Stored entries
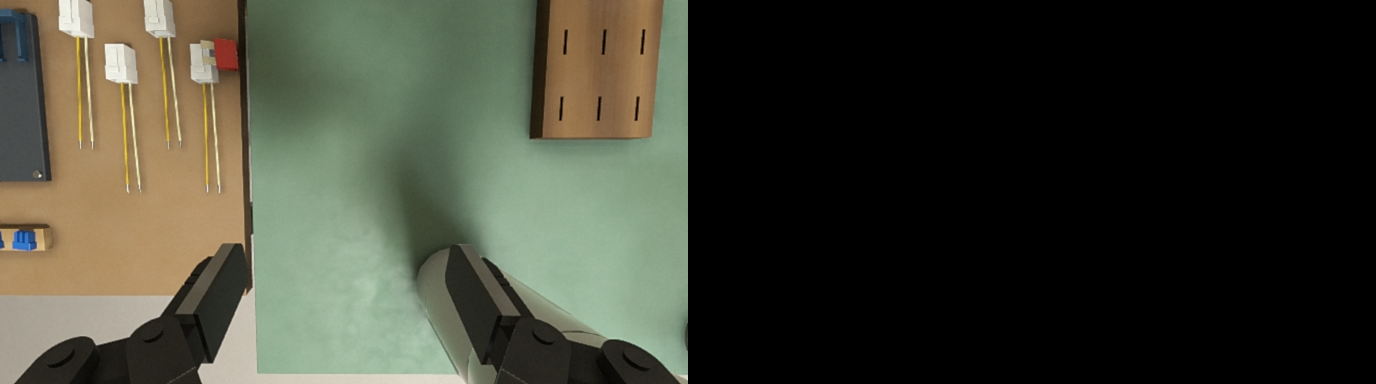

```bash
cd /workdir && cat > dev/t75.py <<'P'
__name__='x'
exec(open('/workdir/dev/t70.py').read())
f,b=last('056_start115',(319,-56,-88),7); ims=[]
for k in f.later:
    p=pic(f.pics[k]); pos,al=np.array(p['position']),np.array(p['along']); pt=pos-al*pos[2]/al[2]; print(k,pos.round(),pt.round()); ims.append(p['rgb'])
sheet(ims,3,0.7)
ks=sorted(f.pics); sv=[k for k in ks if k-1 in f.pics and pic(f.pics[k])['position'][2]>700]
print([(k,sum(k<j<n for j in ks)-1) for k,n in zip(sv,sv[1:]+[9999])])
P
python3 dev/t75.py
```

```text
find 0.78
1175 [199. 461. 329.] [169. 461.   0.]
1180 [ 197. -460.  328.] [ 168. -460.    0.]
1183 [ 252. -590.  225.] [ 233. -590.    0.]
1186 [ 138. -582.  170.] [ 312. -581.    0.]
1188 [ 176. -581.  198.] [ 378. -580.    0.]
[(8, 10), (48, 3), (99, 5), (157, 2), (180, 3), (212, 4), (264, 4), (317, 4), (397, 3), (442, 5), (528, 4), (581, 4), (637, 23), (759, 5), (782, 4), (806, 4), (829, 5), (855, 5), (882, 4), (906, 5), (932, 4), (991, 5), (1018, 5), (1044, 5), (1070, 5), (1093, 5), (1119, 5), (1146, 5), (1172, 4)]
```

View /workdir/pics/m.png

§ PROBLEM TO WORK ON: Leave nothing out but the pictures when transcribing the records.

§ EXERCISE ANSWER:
```bash
cd /workdir && cat > dev/t75.py <<'P'
__name__='x'
exec(open('/workdir/dev/t70.py').read())
f,b=last('056_start115',(319,-56,-88),7); ims=[]
for k in f.later:
    p=pic(f.pics[k]); pos,al=np.array(p['position']),np.array(p['along']); pt=pos-al*pos[2]/al[2]; print(k,pos.round(),pt.round()); ims.append(p['rgb'])
sheet(ims,3,0.7)
ks=sorted(f.pics); sv=[k for k in ks if k-1 in f.pics and pic(f.pics[k])['position'][2]>700]
print([(k,sum(k<j<n for j in ks)-1) for k,n in zip(sv,sv[1:]+[9999])])
P
python3 dev/t75.py
```

```text
find 0.78
1175 [199. 461. 329.] [169. 461.   0.]
1180 [ 197. -460.  328.] [ 168. -460.    0.]
1183 [ 252. -590.  225.] [ 233. -590.    0.]
1186 [ 138. -582.  170.] [ 312. -581.    0.]
1188 [ 176. -581.  198.] [ 378. -580.    0.]
[(8, 10), (48, 3), (99, 5), (157, 2), (180, 3), (212, 4), (264, 4), (317, 4), (397, 3), (442, 5), (528, 4), (581, 4), (637, 23), (759, 5), (782, 4), (806, 4), (829, 5), (855, 5), (882, 4), (906, 5), (932, 4), (991, 5), (1018, 5), (1044, 5), (1070, 5), (1093, 5), (1119, 5), (1146, 5), (1172, 4)]
```

View /workdir/pics/m.png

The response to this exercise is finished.